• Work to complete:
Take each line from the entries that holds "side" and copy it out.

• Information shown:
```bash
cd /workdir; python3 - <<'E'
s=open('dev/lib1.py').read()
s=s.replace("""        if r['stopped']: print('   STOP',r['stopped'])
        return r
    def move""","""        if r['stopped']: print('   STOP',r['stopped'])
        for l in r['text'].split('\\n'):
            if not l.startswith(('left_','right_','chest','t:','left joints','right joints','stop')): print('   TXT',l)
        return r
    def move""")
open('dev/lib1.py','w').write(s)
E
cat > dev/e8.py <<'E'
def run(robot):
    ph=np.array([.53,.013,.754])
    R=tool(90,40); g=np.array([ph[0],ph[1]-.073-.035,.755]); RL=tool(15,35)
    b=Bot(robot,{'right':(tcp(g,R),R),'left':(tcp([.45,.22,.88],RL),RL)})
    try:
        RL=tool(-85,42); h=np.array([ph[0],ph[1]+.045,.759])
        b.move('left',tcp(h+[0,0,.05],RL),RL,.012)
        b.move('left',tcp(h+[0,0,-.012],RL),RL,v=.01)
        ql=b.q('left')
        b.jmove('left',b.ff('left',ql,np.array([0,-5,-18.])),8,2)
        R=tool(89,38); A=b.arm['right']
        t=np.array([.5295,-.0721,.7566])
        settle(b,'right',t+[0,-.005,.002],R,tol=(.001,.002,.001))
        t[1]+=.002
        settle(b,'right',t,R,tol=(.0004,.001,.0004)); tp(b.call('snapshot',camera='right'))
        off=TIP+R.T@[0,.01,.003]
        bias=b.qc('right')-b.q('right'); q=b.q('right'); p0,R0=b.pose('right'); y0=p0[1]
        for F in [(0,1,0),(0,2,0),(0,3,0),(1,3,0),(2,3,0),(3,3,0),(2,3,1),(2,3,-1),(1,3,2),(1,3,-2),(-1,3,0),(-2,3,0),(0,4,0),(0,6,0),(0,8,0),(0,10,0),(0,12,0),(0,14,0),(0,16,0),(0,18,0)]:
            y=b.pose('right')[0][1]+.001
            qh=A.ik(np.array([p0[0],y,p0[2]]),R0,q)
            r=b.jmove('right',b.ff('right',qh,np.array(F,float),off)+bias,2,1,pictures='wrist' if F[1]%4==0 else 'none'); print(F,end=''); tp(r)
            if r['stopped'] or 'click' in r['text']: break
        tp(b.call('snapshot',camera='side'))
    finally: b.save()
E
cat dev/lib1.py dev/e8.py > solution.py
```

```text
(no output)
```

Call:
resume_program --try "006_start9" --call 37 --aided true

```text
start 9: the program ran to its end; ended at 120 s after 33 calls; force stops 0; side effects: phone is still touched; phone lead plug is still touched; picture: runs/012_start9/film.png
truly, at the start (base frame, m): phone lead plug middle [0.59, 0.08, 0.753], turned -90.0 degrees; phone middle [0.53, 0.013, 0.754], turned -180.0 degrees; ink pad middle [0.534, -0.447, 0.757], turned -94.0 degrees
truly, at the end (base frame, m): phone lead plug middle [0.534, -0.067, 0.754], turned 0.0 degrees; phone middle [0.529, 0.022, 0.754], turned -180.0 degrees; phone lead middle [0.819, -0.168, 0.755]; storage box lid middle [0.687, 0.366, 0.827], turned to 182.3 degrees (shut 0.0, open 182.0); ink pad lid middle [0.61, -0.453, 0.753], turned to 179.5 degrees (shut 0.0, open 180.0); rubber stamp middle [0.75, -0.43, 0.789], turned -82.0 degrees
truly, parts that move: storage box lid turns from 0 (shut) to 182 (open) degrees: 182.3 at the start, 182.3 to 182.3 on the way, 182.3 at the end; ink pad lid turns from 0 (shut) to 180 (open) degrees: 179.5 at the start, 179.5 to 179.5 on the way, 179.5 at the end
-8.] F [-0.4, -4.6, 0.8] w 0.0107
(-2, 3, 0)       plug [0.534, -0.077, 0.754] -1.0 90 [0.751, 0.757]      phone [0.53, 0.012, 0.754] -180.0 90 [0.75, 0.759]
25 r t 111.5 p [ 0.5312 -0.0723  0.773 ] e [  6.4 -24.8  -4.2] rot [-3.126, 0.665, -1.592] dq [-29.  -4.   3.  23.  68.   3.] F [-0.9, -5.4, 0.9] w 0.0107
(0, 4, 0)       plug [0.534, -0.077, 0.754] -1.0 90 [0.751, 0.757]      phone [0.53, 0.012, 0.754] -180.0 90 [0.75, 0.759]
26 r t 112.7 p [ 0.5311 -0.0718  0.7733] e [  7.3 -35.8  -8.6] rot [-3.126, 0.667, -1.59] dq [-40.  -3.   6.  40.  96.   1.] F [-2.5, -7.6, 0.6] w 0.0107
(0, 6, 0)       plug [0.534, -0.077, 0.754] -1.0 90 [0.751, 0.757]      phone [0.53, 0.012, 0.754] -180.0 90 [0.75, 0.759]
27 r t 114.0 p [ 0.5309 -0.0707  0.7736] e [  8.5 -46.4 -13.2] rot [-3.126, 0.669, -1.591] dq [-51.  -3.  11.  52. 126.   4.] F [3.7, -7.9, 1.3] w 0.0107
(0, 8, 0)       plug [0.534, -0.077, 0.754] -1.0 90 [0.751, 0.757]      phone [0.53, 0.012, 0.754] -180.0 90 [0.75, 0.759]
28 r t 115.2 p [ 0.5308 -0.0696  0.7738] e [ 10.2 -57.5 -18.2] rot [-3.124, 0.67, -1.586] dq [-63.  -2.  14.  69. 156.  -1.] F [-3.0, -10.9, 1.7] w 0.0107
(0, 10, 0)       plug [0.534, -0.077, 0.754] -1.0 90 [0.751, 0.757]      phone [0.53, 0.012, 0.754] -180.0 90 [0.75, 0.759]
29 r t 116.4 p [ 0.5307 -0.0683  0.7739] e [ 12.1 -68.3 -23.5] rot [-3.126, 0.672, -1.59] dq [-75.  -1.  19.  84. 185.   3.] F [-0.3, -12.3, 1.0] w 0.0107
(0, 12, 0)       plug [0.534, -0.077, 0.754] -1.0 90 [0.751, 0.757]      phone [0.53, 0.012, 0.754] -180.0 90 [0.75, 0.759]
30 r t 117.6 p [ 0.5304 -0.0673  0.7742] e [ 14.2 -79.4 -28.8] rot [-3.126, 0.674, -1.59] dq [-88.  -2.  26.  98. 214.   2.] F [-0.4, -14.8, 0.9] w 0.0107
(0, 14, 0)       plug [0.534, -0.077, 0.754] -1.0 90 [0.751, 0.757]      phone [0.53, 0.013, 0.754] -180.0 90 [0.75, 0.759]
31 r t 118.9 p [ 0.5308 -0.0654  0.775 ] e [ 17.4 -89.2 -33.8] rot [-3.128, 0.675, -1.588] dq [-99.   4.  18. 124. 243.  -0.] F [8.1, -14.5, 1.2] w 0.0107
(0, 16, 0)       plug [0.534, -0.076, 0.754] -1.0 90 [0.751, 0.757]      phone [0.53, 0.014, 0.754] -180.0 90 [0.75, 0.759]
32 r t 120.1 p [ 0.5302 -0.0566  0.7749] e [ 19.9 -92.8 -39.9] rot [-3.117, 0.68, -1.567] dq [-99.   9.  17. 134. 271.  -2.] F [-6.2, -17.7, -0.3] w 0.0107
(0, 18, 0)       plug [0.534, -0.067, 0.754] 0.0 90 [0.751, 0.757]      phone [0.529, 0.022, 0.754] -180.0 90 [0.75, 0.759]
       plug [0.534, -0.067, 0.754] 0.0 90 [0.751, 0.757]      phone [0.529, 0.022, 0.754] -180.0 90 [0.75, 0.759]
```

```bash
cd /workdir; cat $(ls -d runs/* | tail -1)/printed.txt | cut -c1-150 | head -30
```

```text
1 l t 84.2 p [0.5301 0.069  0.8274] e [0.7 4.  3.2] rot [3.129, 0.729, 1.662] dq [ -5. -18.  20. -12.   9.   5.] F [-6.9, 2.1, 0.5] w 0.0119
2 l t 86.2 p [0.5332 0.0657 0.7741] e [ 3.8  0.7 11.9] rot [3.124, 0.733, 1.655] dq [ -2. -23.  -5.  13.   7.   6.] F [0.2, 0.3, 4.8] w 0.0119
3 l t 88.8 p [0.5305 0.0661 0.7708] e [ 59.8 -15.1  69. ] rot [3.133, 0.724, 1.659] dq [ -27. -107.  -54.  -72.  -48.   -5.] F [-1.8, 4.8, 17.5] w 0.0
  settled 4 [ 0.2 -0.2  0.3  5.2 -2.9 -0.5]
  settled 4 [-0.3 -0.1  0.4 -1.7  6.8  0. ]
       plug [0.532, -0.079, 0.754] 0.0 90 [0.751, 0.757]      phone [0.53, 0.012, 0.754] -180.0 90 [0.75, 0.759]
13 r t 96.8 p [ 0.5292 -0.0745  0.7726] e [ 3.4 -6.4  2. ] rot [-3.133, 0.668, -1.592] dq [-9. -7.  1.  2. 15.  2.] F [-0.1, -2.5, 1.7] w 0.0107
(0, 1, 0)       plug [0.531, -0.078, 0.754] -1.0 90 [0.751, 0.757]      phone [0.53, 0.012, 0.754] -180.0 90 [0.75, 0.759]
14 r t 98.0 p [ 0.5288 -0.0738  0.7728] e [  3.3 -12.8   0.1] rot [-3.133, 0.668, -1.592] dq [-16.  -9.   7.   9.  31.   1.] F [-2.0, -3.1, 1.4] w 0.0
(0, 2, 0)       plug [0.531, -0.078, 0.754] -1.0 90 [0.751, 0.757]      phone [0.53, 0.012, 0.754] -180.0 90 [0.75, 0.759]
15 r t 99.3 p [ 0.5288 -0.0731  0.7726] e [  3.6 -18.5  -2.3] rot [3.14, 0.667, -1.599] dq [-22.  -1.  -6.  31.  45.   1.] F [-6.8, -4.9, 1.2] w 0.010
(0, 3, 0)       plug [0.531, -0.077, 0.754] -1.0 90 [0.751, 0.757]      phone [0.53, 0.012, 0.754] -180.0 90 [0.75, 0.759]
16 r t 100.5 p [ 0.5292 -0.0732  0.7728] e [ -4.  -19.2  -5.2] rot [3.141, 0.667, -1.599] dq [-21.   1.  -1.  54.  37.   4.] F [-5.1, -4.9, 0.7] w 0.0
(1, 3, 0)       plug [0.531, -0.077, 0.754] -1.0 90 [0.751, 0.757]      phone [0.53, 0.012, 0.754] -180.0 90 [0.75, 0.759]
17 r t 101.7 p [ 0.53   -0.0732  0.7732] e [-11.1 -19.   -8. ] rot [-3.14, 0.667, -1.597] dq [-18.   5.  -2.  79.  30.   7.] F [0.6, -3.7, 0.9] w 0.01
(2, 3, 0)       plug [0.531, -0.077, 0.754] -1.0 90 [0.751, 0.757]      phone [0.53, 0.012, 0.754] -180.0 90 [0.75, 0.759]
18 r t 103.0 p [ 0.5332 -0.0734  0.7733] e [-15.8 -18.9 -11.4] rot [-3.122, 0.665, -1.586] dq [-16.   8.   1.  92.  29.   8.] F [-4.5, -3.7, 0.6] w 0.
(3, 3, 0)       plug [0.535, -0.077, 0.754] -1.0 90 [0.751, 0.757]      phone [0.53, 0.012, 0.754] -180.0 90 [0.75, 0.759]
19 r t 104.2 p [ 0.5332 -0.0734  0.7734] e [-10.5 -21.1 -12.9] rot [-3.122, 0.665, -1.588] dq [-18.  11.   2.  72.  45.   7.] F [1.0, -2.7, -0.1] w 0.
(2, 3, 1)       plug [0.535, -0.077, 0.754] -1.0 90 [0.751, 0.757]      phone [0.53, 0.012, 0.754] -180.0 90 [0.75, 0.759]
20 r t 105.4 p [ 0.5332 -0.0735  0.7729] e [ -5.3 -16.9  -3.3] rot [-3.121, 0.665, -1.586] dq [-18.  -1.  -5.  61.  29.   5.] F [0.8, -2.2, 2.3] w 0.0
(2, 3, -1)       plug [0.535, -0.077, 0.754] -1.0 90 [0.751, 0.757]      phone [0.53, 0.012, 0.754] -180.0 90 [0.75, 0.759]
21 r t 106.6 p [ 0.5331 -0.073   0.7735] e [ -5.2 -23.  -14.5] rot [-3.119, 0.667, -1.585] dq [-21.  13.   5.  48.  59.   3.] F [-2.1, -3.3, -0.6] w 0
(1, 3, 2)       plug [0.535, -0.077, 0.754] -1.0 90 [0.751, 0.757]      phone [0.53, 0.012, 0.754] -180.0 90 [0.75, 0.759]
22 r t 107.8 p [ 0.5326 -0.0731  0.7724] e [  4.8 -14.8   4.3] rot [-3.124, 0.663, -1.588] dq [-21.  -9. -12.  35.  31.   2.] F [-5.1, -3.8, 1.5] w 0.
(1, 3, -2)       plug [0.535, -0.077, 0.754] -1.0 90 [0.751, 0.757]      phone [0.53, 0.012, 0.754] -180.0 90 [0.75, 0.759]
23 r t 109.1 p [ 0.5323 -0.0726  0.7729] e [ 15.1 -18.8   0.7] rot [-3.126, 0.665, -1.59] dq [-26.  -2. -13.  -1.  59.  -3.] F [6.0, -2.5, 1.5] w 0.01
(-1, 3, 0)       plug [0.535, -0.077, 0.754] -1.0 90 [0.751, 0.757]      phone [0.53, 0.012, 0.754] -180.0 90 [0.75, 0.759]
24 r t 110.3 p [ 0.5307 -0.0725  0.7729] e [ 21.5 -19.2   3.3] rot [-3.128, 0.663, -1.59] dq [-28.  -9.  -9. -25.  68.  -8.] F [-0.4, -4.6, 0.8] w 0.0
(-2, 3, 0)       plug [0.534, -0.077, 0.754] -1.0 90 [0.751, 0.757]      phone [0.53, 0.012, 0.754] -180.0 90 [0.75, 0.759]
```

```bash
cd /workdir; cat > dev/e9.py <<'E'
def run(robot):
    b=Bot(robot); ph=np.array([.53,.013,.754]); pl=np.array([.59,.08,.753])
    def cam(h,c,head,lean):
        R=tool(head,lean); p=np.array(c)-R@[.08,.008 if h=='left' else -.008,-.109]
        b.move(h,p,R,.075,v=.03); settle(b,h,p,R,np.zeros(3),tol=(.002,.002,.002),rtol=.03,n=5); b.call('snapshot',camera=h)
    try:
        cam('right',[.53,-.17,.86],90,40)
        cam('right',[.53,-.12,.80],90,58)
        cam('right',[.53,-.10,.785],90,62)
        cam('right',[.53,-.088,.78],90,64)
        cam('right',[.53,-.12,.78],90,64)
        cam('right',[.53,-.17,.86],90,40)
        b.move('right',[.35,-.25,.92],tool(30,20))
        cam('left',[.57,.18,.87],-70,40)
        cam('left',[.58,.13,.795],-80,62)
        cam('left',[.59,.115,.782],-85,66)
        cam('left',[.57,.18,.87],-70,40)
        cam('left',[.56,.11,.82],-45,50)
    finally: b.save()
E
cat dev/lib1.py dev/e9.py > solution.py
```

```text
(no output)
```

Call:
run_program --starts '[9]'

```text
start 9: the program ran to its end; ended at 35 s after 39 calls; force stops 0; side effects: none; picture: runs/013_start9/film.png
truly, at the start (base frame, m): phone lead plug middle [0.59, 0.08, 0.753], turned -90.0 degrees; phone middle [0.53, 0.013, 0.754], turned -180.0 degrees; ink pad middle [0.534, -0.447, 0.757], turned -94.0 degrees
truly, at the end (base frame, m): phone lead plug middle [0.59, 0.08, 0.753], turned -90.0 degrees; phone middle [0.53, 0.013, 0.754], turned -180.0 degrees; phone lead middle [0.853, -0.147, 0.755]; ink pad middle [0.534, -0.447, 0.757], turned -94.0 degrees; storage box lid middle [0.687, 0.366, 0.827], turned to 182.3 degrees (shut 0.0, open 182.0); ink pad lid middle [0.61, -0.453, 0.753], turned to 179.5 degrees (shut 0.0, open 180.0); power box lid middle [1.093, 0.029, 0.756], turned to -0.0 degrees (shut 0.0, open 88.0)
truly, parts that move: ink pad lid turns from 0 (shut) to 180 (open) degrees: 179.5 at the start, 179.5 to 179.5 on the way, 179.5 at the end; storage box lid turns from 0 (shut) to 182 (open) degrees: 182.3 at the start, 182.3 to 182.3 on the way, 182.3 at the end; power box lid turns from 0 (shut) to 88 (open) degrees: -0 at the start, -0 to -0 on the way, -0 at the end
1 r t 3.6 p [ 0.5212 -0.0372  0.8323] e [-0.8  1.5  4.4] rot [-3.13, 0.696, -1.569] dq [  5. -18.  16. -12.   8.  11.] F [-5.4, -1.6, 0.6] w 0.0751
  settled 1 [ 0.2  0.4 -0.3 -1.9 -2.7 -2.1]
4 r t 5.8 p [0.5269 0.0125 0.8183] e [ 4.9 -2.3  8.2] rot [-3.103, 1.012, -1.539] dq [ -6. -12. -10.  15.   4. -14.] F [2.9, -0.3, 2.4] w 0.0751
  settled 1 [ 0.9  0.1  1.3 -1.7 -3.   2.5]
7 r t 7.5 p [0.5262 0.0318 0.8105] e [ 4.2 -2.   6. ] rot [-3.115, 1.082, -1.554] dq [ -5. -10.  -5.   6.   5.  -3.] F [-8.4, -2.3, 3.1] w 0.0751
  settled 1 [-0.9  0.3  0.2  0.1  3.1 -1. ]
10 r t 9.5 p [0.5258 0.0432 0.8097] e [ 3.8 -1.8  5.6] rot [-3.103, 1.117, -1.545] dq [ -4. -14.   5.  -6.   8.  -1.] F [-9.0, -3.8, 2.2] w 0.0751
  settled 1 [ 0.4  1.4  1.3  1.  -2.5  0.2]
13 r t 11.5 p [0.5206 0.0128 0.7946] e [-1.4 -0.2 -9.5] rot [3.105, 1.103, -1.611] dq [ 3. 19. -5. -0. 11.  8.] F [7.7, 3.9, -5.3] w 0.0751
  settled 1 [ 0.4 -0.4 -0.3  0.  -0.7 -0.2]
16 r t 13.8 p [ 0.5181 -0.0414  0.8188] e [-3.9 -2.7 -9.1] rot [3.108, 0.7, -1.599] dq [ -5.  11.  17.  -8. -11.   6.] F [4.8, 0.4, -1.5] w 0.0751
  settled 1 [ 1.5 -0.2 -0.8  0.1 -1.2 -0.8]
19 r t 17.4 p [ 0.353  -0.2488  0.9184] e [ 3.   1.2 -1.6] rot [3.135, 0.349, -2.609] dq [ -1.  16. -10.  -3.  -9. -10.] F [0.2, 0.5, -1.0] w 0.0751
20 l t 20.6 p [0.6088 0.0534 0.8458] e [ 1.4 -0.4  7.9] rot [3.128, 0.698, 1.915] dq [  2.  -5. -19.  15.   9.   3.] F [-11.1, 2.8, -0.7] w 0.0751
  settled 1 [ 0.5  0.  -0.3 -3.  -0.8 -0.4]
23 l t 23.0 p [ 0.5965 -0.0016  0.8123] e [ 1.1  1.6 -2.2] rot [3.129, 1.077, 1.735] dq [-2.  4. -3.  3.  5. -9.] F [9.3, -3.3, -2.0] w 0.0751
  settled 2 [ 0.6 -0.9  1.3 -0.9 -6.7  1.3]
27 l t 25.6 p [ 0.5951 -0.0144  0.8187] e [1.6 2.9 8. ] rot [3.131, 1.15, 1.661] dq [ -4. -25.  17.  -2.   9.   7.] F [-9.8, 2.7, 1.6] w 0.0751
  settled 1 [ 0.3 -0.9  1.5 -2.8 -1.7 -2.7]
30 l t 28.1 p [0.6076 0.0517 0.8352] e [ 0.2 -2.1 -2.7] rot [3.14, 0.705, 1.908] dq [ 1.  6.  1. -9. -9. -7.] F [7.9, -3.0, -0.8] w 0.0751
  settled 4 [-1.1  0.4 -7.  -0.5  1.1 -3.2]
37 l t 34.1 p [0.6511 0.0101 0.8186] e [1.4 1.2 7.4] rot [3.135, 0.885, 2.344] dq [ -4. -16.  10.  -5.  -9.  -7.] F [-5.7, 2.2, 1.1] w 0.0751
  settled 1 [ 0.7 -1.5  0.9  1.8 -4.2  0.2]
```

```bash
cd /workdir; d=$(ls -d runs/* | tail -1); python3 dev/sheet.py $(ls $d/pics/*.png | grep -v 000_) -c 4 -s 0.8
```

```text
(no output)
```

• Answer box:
        tp(b.call('snapshot',camera='side'))
start 9: the program ran to its end; ended at 120 s after 33 calls; force stops 0; side effects: phone is still touched; phone lead plug is still touched; picture: runs/012_start9/film.png
start 9: the program ran to its end; ended at 35 s after 39 calls; force stops 0; side effects: none; picture: runs/013_start9/film.png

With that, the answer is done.